Когда выяснилось, что советская делегация прибывает во главе с Троцким, радости Кюльмана и Чернина не было предела, и это показывало до какой степени они были удручены возможностью разрыва [69] . 27 декабря (9 января) конференция возобновила работу [70] . Относительно замены Иоффе Троцким ходили разные слухи. Согласно одной версии, Иоффе был снят, так как не сразу разгадал «дипломатическое коварство» Центральных держав в вопросе о самоопределении наций. По другой — будущий левый коммунист Иоффе сам отказался возглавлять делегацию на переговорах, где обсуждалась возможность подписания аннексионистского мира. К тому же Иоффе изначально ехал в Брест против своей воли, уступая просьбе Троцкого [71] .
69
Чернин. Брест-Литовск, с. 153-158.
70
Консультантами при советской делегации были С. Бобинский и Радек (по делам Польши), П. И. Стучка (по делам Латвии), В. С. Мицкявич-Капсукас (по делам Литвы). (Мирные переговоры в Брест-Литовске, с. 41-43).
71
Гофман. Война упущенных возможностей, с. 177-178.
Так или иначе, советское руководство считало, что лучше Троцкого никто не смог бы затягивать переговоры в надежде на скорую революцию в Германии и Австро-Венгрии [72] . По свидетельству военного консультанта советской делегации генерала А. А. Самойло, «на заседаниях Троцкий выступал всегда с большой горячностью, Гофман не оставался в долгу, и полемика между ними часто принимала острый характер», а переговоры «выливались, главным образом, в ораторские поединки между Троцким и Гофманом, в которых время от времени участвовали Чернин и Кюльман» [73] .
72
Trotsky. Lenin, p. 103. В черновых записях недописанной им книги «Ленин» Троцкий в конце 1930-х годов написал следующее: «Во время Брест-Литовских переговоров Ленин лучше, чем кто бы то ни было, понимал, какой пыткой для меня является общение с чуждым и враждебным миром. Он был очень доволен ведением переговоров — агитационным и «затягиванием» их — и обнаруживал это в свойственной ему скупой, я бы сказал застенчивой, но тем более выразительной форме. Эпизодическое расхождение по поводу подписания мира омрачило отношения — на несколько дней. В Кремле мы жили первое время рядом. От облачка брестских разногласий не осталось и следа.» (AT, T-3742. Из черновых набросков для биографии Ленина.)
73
А. Самойло. Две жизни, с. 192-193. Стенограммы заседаний об этом не свидетельствуют. Лишь 9 января по н. ст.

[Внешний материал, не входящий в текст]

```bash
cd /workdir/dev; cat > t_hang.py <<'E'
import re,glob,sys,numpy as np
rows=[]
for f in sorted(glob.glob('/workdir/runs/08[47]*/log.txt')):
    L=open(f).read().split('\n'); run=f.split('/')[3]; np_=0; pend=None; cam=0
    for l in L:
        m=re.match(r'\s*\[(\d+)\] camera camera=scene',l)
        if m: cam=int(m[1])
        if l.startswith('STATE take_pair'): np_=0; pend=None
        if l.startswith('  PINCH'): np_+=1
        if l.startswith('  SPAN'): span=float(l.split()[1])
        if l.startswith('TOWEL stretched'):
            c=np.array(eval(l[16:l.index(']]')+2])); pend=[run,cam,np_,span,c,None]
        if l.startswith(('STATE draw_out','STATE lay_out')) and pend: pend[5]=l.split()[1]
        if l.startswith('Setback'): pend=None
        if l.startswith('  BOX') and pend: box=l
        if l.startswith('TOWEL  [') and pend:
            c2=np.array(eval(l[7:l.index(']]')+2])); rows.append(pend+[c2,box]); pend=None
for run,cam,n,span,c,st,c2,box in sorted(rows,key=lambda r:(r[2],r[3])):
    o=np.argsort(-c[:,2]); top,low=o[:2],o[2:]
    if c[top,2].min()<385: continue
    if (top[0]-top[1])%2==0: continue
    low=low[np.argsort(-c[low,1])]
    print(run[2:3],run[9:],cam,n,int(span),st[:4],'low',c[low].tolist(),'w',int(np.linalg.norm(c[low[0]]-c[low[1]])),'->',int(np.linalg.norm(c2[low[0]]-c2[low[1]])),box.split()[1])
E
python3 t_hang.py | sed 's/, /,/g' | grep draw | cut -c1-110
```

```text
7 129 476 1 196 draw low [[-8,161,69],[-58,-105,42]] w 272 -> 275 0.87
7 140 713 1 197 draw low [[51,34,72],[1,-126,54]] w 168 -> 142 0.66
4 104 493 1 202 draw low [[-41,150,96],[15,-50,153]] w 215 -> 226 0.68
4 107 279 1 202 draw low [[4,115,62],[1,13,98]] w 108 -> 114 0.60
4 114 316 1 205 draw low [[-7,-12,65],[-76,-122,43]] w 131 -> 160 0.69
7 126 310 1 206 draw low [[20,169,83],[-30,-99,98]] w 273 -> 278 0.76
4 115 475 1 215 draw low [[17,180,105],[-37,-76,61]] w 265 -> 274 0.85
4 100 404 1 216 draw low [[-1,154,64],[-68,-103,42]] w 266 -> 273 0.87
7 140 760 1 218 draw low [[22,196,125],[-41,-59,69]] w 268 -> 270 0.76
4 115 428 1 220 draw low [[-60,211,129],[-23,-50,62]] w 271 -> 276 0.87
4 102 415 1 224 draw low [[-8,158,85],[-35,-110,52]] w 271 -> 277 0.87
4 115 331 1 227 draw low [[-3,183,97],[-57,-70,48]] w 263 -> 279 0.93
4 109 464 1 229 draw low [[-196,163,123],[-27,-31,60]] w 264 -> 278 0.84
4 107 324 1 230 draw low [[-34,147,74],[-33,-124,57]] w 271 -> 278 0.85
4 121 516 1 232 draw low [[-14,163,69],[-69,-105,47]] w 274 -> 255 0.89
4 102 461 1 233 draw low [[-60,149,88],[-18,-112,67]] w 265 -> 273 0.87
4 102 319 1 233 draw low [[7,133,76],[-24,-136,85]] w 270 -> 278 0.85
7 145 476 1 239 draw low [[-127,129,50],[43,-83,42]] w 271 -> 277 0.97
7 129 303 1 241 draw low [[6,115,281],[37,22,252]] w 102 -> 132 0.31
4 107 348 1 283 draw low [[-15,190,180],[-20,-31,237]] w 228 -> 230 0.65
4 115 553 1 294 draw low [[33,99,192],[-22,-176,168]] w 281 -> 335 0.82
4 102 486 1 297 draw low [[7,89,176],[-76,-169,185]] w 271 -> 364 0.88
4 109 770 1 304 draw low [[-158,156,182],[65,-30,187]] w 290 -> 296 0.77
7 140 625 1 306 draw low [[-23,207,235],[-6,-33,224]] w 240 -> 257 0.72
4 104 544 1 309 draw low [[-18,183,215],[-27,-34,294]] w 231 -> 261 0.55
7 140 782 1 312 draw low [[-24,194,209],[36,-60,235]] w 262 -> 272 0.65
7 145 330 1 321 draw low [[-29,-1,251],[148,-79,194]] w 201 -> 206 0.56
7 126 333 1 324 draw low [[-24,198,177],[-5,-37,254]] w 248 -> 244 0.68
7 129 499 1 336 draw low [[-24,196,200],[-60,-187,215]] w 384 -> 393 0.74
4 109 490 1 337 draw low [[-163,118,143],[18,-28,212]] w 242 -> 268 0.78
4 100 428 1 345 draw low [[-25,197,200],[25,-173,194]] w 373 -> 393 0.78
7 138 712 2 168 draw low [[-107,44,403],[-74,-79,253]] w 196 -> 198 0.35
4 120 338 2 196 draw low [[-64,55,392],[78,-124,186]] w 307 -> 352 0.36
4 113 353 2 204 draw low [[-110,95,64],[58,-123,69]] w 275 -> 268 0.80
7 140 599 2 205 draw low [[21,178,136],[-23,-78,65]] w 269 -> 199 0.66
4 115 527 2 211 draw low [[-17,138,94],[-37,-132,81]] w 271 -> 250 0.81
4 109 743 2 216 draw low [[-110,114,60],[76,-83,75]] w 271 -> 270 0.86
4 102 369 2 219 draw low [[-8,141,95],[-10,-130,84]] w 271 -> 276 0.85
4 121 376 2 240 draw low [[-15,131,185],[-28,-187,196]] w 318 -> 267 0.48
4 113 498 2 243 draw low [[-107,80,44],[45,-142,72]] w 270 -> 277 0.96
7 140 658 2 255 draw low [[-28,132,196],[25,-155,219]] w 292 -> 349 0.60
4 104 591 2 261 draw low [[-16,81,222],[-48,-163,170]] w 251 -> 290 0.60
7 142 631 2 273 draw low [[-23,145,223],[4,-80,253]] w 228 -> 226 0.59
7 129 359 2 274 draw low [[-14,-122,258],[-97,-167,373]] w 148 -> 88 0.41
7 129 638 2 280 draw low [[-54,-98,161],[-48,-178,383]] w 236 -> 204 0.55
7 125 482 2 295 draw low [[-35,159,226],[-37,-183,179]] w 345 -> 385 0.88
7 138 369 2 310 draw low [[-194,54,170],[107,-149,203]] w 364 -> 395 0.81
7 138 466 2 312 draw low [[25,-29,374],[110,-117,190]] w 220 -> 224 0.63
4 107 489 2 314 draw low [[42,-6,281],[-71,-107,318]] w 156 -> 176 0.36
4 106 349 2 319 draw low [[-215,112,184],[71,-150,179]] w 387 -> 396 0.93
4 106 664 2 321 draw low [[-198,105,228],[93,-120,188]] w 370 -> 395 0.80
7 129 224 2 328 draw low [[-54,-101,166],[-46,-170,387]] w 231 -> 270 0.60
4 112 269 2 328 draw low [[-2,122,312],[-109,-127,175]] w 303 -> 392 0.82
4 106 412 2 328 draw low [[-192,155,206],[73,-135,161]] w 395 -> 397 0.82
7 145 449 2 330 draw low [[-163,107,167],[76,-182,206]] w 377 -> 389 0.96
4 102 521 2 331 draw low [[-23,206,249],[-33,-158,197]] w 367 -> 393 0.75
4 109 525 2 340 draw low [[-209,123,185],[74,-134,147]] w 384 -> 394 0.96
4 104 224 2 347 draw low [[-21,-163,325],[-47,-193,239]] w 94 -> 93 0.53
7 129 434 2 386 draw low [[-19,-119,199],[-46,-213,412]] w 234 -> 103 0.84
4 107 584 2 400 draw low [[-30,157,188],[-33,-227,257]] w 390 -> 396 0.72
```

Гофман выступил с обширным протестом против вмешательства советского правительства во внутренние дела Германии, в нарушение предварительного советско-германского соглашения. Гофман заявил, что у него имеется «целый ряд радиообращений и воззваний, подписанных представителями русского правительства или русским командованием, которые являют собою частью ругательства, направленные против немецких военных органов и германского верховного главнокомандования, а частью — воззвания с требованиями революционного характера». К протесту Гофмана присоединились военные представители Австро-Венгрии, Болгарии и Турции. Троцкий на этом заседании вообще не выступал, а сразу же после протеста Гофмана предложил объявить перерыв, что и было сделано, причем заседание в тот день больше не возобновлялось. (Германия, док. № 156 от 9 января по н. ст. 1918 г. Тел. Кюльмана в МИД Германии.) Днем позже Троцкий ответил Гофману, что советское правительство сохраняет за собой и своими согражданами «полную свободу пропаганды их республиканских и революционно-социалистических убеждений» (там же, док. № 157 от 10 января по н. ст. 1918г. Тел, Кюльмана в МИД Германии).